The Financial Industry Regulatory Authority (“FINRA”) announced on August 14, 2019 that it issued a 12-month suspension and $10,000 fine to Cetera Advisors securities broker Roger Owens (CRD#: 2359204, Elkton, Maryland). Evidently, Owens submitted a Letter of Acceptance, Waiver and Consent (“AWC”) on July 15, 2019, which FINRA accepted August 14, 2019. This AWC contains findings of Owens engaging in private securities transactions in violation of FINRA Rules 3280 and 2010. Here’s more on the findings of Owens selling away:
FINRA Says Roger Owens Solicited Woodbridge Investments Away From Cetera Advisors
First of all, Roger Owens violated FINRA Rule 3280. This rule prohibits securities brokers from selling investments, or facilitating investment transactions, outside the scope of the broker’s employment with their brokerage firm unless the firm knows about it and authorizes it. Specifically, securities brokers have to disclose their role in the private transaction and whether they will receive compensation.
Notably, Roger Owens failed to follow FINRA Rule 3280 because he sold securities behind Cetera’s back. Apparently, Owens told investors to buy promissory notes associated with Woodbridge Group of Companies. FINRA says that Owens sold 14 investors $1,170,000 worth of investments linked to this supposed real estate investment fund. Notably, 4 investors held Cetera accounts. The findings show that Owens made almost $60,000 in commissions for selling these investments.
Owens Falsely Attests To Not Selling Away From Cetera
The AWC reports that Cetera prohibited securities brokers from engaging in undisclosed private securities transactions. Supposedly, Roger Owens did not ask Cetera if he could sell Woodbridge investments. Not only that, but Owens placed false responses on 3 Cetera compliance questionnaires. It appears that in those questionnaires for the time period of 2016 to 2018, Owens told Cetera he did not involve himself in transactions without the securities firm’s consent.
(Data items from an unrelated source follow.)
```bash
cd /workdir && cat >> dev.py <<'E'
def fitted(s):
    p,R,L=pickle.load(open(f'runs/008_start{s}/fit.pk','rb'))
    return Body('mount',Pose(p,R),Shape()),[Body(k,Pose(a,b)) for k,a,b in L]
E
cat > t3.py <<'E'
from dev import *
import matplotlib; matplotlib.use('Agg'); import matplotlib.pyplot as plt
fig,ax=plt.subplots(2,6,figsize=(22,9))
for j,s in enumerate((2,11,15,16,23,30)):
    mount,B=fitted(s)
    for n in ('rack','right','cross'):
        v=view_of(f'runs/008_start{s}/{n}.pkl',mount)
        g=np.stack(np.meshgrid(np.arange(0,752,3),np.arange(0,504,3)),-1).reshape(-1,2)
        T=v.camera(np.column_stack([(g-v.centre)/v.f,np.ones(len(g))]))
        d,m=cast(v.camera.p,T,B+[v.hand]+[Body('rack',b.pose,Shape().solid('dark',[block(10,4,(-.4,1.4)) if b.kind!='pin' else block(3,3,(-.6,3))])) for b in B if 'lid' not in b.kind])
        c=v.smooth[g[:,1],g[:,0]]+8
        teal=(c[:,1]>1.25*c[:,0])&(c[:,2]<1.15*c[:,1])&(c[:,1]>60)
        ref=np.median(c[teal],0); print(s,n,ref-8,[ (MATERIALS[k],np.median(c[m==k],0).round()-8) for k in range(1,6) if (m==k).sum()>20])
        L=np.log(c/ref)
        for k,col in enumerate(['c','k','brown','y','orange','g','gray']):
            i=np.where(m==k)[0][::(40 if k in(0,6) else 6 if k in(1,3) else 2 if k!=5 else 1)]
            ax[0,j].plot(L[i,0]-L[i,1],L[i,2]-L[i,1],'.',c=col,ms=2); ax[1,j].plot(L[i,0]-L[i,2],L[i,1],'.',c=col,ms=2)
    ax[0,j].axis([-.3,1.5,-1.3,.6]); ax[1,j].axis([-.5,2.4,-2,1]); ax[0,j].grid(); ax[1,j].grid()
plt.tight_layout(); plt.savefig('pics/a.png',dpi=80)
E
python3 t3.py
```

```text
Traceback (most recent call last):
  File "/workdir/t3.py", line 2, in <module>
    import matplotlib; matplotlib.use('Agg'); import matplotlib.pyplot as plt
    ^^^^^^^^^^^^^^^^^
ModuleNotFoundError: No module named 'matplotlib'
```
Woodbridge Bankruptcy Places Investors At Risk Of Loss
Apparently, Woodbridge filed bankruptcy in December 2018 – a year after SEC charged Woodbridge and its owner, Robert Shapiro, with running a Ponzi Scheme. Allegedly, the Ponzi Scheme harmed more than 8,000 investors who purchased Woodbridge funds. Supposedly, many brokers who sold these investments suggested that they were conservative and low-risk. Eventually, SEC obtained a final judgement against Woodbridge which subjected Woodbridge and Shapiro to disgorgement and a civil penalty.